A Renko chart (練行足, also written 練り足 Hepburn) is a type of financial chart of Japanese origin used in technical analysis that measures and plots price changes. A renko chart consists of bricks (煉瓦, renga), which proponents say more clearly show market trends and increase the signal-to-noise ratio compared to typical candlestick charts.

==Construction==
Renko charting is similar to point-and-figure in that time does not play a role in Renko charts. Renko blocks (or bricks) are plotted using the following rules:

- A brick size is determined, e.g. 10 points.
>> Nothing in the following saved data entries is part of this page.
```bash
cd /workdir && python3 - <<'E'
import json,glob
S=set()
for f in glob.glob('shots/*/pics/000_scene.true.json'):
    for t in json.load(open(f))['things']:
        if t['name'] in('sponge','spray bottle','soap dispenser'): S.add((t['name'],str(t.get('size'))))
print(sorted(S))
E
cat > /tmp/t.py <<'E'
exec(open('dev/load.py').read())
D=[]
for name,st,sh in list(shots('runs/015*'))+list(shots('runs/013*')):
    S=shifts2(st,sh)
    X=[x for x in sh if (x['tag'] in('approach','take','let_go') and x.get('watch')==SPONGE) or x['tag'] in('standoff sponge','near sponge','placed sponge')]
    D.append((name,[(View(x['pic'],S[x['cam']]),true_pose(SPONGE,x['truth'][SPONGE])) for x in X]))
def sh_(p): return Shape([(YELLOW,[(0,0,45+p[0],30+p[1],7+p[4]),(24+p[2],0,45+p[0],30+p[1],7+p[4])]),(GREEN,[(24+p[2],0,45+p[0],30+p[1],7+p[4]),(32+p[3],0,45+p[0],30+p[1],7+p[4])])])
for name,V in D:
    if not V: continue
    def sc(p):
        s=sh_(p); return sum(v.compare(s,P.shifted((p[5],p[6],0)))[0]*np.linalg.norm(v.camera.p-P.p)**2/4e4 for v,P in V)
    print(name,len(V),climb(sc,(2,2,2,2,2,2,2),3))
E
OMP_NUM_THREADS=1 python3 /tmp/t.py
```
All bricks are drawn to be of that size.
- Once the price surpasses the lower or upper border of the current brick by the brick size, a new brick is drawn either above or below the previous one, but never on the same line.
- The new brick is always drawn further to the right on the horizontal axis.
- If the price surpasses the previous brick by more than one chosen size, the respective number of bricks is plotted on the chart.
- Partial bricks are not plotted until complete brick size distance is covered by the price.
- Renko charts typically only use closing prices based on the chart time frame chosen. For example, if using a weekly time frame, then weekly closing prices will be used to construct the bricks.

Similarly to Kagi charts, Renko charts help chartists to cancel out the noise present on time-based charts, focus on important price levels, detect support and resistance, and identify market trends.